A common thought about religious education or even about theology is that it is limited to doctrine and dogma, instructing people in what the church believes to be true. If the catechist is talented or well-informed, there may even be information about why the church believes what it does. These are important topics, but religious education – and educators – often neglect the spirituality and mysticism of the church. If you’ve attended the Alpha course, you may remember Nicky Gumbel speaking on the difference between head knowledge and heart knowledge. Both are knowledge, and so belong to the responsibility of religious education to foster and encourage in students of all ages.

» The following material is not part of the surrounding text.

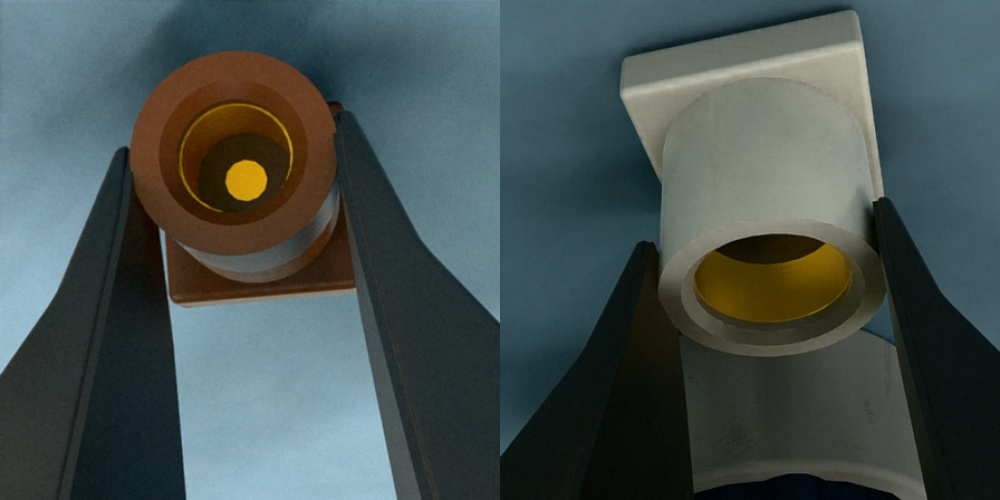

Part of our education in faith should be learning to worship, learning to seek God, learning to listen to the various, unusual, and unexpected ways he speaks to us. I use the word ‘speaks’, but God rarely communicates to us verbally – at least, not to me – unless we are reading the bible. Religious education should take the faithful out of the classroom and into the school of life. Heart knowledge is practically impossible to impart through teacher-student methods. It requires experience and so religious education has an obligation to create opportunities for people to experience God. New Age spirituality or spiritual-but-not-religious tends to use the natural world to inspire awe and wonder, and so provide such experiences. Worship music, with all its potential faults, is another route. It’s why many of the most popular Protestant churches have moved closer and closer to Christian music concerts. Music reaches the emotions far easier than even the most impassioned speaker.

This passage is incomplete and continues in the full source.